ZeroShred implements several infrastructure-level optimizations:

  • Zero-Copy Path: Utilizes sendfile(2) to transfer data directly from the kernel buffer cache to the network socket, eliminating userspace context switches and memory copies.
  • Pipelined Hashing: Hashing operations run in a dedicated background thread, decoupled from the network I/O loop to prevent CPU-bound bottlenecks.
  • Hardware Acceleration: Uses the macOS CommonCrypto framework to leverage instructions for SHA-256.
  • Optimized Socket Buffers: Configures 4MB send and receive buffers to prevent TCP congestion and maintain peak throughput.
  • Coarsened Chunks: Uses 1MB chunk sizes to minimize the frequency of system calls.

Benchmark Results

Tests conducted on local loopback (macOS M-series):

File Size Peak Throughput Integrity Status
64 MB 530 MB/s PASS
128 MB 760 MB/s PASS
512 MB 780 MB/s PASS

Getting Started

Prerequisites

  • macOS or Linux
  • CMake 3.10+
  • C11 compatible compiler
  • Pthreads library

Build

mkdir -p build && cd build
cmake ..
make

Usage

Receiver:

./zeroshred recv

Sender:

./zeroshred send <receiver_ip> <file_path>

Demo (Quick Start)

A demo script is provided to showcase high-speed transfer and integrity verification:

./demo_transfer.sh

This will:

  • Generate a 512MB random file (if not present)
  • Start the receiver in the background
  • Run the sender and show a live progress bar with speed and ETA
  • Verify the transfer and print a summary

Demo & Benchmark Example

Below is a real run showing the demo and benchmark output, including speed, integrity, and comparison with HTTP transfer:

ZeroShred Demo and Benchmark


Clean up

To remove all test/demo files, logs, and build artifacts:

./scripts/clean.sh

Supported File Types

  • Any regular file (binary, text, media, etc.)
  • Large files (tested up to 10GB+)
  • Filenames with UTF-8 and most special characters (except control chars)

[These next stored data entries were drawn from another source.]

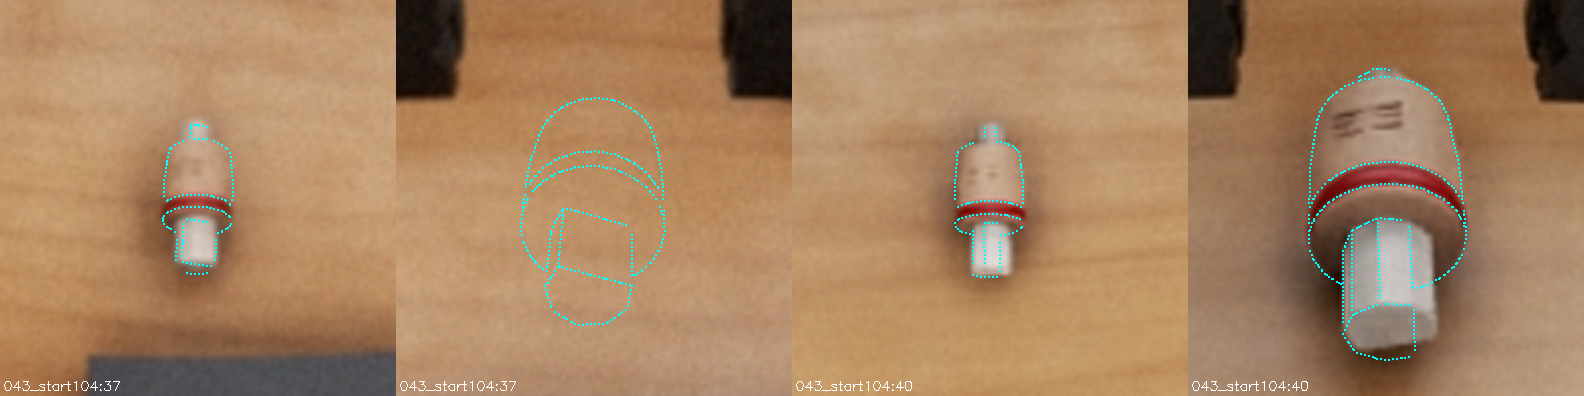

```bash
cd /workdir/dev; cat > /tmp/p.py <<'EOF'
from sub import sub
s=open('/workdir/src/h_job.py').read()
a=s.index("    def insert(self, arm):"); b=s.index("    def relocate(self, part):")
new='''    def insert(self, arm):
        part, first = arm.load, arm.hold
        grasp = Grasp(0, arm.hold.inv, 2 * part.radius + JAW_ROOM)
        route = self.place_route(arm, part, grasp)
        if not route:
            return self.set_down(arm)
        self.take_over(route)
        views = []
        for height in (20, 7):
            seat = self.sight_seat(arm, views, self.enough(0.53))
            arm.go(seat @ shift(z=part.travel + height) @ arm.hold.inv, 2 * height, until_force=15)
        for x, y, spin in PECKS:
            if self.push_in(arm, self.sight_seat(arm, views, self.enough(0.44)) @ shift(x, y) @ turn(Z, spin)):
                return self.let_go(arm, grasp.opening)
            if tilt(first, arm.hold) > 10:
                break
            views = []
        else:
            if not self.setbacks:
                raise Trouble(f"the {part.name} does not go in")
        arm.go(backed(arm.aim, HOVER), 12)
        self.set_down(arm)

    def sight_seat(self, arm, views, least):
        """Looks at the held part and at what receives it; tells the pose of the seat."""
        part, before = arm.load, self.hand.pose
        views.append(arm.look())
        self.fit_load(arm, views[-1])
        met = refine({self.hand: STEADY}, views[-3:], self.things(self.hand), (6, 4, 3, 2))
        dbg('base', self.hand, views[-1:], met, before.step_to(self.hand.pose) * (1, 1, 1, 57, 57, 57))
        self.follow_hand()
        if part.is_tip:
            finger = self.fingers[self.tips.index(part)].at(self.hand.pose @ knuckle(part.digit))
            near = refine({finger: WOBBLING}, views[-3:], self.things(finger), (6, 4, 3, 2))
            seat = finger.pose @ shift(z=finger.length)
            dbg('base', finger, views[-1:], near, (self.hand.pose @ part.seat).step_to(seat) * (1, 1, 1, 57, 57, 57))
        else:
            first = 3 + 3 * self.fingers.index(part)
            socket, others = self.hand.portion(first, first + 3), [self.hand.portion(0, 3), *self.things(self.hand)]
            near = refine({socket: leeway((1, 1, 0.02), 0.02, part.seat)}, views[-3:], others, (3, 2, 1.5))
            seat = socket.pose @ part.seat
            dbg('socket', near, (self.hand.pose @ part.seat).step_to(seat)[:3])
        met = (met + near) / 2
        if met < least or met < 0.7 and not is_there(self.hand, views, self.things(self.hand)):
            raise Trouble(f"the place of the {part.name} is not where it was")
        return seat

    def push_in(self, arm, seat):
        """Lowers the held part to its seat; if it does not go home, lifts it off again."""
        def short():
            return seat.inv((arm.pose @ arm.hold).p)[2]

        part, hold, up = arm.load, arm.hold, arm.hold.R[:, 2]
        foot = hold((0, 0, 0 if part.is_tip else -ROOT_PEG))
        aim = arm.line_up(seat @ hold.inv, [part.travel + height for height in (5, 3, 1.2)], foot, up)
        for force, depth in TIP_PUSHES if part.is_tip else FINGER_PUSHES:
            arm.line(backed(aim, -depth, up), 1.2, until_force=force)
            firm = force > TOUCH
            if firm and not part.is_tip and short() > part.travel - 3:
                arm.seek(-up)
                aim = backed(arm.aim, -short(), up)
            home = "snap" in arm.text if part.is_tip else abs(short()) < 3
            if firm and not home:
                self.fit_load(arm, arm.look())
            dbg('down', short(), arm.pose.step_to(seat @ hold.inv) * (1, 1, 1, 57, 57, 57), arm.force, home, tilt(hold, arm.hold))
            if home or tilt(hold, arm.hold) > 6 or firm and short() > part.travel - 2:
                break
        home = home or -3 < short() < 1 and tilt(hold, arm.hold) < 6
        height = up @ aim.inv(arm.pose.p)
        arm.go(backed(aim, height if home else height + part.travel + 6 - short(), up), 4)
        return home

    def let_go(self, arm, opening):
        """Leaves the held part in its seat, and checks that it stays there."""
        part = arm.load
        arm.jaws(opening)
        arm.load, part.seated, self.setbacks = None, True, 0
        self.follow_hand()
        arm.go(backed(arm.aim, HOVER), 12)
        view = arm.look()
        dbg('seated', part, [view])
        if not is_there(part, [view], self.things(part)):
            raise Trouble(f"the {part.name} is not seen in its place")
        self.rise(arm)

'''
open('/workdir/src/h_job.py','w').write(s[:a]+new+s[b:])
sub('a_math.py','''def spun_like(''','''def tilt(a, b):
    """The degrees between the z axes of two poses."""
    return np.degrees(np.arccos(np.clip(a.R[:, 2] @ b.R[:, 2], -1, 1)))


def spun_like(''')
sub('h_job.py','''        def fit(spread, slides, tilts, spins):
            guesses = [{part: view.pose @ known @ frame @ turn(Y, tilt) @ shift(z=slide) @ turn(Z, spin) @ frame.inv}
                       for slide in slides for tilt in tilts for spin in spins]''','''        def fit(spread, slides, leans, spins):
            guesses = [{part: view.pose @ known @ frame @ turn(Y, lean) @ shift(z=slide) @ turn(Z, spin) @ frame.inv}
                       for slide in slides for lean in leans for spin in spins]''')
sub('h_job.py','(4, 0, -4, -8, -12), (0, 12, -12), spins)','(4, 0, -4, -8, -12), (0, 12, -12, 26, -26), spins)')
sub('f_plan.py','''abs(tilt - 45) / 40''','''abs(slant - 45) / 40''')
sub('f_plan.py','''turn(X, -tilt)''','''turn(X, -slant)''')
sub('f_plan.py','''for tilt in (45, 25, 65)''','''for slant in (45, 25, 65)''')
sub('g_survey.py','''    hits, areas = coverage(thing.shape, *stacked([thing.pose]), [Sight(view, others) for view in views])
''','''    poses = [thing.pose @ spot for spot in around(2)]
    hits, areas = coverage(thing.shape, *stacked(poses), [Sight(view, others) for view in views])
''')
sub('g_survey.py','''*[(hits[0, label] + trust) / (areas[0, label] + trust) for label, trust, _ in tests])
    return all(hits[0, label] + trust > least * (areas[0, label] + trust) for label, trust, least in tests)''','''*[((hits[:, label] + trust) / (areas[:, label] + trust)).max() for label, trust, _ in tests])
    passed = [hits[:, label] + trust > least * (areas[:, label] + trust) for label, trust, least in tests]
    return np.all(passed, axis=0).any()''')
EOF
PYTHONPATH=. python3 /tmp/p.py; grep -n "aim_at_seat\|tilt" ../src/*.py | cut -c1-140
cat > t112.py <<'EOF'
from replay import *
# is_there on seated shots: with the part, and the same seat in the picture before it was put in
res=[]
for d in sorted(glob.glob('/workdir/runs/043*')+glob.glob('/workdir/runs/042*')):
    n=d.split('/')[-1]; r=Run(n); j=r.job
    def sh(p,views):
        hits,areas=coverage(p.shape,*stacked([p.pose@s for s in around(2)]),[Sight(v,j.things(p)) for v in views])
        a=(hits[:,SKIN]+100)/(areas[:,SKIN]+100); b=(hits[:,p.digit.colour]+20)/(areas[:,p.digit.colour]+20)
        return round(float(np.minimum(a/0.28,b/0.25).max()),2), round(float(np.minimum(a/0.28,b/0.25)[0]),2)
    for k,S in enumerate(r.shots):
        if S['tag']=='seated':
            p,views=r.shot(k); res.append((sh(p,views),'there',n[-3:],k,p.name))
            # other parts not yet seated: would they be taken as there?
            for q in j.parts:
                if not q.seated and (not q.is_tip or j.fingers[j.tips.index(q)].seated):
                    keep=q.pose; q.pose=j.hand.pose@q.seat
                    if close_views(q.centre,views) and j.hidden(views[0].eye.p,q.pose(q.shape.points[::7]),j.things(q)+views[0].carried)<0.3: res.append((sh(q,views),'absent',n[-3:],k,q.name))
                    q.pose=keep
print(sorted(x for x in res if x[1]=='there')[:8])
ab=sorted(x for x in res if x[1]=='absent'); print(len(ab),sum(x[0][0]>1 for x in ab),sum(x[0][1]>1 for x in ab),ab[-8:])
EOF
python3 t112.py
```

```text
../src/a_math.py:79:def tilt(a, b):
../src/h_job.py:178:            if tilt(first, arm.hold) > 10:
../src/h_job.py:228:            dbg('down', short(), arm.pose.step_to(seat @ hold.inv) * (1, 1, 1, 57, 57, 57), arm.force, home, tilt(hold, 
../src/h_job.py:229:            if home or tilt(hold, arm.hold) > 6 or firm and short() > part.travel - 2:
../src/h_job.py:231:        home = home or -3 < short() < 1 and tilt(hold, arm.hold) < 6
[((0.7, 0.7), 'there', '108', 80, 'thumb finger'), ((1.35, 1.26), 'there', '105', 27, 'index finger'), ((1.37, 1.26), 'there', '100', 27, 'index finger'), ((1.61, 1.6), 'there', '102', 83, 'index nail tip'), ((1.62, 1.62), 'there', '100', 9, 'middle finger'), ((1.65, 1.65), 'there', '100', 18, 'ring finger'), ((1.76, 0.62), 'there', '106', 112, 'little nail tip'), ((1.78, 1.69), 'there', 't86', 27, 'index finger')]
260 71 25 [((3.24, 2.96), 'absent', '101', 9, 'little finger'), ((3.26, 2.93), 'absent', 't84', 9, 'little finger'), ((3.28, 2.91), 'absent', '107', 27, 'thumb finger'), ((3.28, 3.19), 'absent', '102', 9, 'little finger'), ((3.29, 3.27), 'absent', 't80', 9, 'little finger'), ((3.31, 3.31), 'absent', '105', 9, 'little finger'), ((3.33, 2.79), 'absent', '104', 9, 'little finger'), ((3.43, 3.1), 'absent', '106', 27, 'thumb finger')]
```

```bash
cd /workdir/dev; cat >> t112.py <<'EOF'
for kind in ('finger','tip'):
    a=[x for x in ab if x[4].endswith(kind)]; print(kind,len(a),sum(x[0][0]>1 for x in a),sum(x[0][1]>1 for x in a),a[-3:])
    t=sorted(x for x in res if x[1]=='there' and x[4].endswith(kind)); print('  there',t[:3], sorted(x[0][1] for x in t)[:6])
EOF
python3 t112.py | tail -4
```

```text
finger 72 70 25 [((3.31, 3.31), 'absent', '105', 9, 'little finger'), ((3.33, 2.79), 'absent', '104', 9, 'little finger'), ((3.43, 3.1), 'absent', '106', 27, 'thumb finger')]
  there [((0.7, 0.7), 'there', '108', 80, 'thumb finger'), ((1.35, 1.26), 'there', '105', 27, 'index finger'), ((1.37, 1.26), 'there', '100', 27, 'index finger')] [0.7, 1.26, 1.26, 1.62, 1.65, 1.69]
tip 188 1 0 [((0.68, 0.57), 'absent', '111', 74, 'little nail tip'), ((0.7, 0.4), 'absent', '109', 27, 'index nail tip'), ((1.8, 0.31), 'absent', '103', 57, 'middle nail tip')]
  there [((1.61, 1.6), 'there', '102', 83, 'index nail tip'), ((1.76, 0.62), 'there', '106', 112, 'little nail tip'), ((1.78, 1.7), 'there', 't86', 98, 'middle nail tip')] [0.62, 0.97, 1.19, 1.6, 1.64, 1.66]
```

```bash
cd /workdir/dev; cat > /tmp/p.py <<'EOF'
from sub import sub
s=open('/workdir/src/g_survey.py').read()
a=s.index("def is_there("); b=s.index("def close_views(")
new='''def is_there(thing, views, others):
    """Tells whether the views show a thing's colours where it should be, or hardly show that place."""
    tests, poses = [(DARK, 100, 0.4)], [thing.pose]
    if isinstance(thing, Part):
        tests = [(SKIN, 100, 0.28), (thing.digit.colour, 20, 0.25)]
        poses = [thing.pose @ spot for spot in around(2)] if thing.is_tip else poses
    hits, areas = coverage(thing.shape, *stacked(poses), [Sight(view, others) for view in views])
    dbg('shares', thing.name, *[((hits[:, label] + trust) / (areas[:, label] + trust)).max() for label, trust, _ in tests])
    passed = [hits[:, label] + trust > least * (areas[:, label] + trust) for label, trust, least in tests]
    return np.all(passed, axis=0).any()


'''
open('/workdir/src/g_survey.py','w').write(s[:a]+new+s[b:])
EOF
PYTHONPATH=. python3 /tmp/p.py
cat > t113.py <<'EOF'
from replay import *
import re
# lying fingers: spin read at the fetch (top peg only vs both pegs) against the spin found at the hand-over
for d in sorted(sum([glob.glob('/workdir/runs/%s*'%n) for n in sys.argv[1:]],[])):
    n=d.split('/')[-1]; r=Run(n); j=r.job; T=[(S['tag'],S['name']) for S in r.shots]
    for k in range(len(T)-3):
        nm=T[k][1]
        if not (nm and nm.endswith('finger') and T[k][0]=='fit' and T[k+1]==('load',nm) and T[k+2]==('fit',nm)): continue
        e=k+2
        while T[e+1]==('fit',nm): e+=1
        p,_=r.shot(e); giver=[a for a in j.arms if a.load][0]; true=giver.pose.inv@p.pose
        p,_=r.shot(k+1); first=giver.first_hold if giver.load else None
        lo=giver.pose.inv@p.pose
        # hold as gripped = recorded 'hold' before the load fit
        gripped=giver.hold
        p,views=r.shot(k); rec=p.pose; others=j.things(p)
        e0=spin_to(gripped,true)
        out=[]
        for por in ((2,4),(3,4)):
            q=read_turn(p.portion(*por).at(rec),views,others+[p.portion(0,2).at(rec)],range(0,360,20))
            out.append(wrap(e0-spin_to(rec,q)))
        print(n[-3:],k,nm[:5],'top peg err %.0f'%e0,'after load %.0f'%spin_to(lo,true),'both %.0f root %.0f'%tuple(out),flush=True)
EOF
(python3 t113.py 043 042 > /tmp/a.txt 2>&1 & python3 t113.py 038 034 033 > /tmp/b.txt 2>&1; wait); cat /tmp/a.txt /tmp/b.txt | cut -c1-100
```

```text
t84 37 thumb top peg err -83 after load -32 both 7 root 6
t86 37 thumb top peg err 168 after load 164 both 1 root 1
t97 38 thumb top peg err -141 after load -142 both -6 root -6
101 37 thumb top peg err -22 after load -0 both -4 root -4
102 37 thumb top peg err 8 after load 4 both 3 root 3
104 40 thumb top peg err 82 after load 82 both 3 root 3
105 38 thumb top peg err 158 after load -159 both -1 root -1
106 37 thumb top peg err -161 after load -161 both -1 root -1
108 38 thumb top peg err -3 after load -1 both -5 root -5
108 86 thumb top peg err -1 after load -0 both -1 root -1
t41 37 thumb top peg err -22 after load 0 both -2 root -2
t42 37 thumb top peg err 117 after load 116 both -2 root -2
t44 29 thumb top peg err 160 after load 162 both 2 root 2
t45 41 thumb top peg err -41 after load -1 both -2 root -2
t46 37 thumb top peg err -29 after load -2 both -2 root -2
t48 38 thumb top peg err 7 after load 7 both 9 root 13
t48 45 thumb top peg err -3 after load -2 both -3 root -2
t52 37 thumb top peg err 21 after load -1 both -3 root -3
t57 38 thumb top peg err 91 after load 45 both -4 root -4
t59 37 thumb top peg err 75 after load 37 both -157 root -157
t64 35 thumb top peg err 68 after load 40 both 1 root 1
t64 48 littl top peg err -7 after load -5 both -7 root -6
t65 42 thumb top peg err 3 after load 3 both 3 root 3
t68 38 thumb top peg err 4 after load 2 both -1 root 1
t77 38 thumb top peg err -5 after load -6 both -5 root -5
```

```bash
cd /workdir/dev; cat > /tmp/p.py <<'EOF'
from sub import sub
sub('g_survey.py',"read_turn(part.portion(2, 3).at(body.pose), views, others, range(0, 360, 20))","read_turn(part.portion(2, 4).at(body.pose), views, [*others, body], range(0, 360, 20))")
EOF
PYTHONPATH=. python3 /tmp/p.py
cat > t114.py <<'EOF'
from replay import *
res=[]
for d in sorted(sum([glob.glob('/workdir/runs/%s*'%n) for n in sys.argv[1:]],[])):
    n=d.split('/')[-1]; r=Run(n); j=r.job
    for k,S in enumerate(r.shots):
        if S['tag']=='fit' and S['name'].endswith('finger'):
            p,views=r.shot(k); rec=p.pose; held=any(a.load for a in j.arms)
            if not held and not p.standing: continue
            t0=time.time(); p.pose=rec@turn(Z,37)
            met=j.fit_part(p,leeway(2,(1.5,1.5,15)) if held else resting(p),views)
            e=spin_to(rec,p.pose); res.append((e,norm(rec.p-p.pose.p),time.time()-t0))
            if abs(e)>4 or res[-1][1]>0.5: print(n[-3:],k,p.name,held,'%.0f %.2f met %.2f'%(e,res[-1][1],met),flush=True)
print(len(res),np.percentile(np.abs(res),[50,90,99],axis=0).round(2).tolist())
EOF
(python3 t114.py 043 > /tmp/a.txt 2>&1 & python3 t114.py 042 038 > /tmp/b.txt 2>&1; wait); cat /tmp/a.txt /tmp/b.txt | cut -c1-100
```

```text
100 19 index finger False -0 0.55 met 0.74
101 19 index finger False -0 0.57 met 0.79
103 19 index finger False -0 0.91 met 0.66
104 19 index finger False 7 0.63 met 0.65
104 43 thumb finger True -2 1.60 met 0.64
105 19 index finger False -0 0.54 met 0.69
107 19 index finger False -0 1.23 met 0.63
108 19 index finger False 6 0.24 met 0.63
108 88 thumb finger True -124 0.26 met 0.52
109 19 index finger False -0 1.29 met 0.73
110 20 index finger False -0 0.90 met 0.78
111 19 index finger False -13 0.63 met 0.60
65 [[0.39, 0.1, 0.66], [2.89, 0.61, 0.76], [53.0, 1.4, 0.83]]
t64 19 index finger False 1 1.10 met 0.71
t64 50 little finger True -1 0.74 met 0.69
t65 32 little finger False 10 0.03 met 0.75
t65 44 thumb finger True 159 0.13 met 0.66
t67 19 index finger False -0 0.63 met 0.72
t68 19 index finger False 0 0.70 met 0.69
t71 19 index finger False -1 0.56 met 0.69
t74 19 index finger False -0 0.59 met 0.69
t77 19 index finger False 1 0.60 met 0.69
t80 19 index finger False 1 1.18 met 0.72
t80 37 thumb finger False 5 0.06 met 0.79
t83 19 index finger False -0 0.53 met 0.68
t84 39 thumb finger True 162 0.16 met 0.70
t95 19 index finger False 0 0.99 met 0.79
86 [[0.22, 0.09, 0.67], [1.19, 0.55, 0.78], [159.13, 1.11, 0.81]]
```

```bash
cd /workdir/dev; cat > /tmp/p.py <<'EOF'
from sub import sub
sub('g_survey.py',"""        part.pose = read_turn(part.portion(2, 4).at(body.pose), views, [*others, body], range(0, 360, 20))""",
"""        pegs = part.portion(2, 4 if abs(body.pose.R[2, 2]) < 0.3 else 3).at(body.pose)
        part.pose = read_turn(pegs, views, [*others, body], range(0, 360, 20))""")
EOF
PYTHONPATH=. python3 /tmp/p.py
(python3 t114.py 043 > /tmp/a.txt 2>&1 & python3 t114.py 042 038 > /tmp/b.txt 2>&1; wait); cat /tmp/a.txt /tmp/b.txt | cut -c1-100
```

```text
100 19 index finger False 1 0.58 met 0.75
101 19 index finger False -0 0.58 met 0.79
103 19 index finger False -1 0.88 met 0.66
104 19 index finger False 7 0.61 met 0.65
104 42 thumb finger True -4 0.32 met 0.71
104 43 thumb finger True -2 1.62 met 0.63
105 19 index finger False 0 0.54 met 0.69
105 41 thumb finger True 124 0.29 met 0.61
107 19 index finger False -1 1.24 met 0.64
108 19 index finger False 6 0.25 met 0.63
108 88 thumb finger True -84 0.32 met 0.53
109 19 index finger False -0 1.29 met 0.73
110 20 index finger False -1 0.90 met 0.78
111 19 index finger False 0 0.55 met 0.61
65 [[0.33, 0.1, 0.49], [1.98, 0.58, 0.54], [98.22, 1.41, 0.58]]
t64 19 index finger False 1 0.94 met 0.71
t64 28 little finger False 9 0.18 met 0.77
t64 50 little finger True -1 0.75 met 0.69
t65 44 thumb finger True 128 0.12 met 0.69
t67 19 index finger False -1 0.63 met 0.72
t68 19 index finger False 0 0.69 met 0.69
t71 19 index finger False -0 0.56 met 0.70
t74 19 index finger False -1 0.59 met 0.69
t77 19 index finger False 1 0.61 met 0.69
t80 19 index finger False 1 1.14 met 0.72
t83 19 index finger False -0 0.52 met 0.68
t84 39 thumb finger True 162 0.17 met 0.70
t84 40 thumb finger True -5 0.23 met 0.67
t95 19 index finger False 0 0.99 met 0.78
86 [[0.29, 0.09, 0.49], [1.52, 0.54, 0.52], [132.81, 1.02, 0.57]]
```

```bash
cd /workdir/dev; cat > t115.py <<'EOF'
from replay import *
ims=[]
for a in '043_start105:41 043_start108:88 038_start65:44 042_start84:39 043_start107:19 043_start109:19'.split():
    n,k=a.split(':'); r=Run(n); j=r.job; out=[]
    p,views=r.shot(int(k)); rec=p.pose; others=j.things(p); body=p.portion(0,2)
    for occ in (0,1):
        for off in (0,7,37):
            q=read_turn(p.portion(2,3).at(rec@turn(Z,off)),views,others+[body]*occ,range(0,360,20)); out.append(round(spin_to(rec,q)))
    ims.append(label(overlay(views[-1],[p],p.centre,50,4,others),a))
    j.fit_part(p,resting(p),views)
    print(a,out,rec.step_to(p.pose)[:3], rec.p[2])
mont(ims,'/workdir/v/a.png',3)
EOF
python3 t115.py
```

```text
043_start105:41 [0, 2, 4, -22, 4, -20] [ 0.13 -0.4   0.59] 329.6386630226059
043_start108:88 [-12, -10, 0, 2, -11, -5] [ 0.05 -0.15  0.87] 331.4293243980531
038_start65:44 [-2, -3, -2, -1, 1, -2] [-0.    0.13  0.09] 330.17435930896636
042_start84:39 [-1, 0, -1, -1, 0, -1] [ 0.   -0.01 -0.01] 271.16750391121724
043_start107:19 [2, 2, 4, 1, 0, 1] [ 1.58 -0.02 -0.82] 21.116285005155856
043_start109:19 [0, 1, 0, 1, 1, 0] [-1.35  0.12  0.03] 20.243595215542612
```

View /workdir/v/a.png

Note: Directory transfer is not supported (single file per invocation).

How to Send a File

  1. Build the project:

    mkdir -p build && cd build
    cmake ..
    make
  2. Start the receiver (on the destination machine):

    ./build/zeroshred recv
  3. Send a file (from the source machine):

    ./build/zeroshred send <receiver_ip> <file_path>
    • Replace <receiver_ip> with the IP address of the receiver.
    • Replace <file_path> with the path to the file you want to send.
  4. Demo: To see a full demo with progress bar and speed:

    ./demo_transfer.sh

Implementation Details

  • Memory Management: All large buffers are heap-allocated to avoid stack overflow issues (particularly on macOS thread stack limits).
  • Resource Safety: Robust error handling with unified cleanup paths ensures descriptors and memory are released in all failure scenarios.
  • Experimental Resume Support: Progress tracking via .part.meta files allows for resuming interrupted transfers (feature is experimental).
  • Signal Handling: Configured with SO_NOSIGPIPE to prevent process termination on abrupt peer disconnection.

License

This project is licensed under the MIT License. See the LICENSE file for details.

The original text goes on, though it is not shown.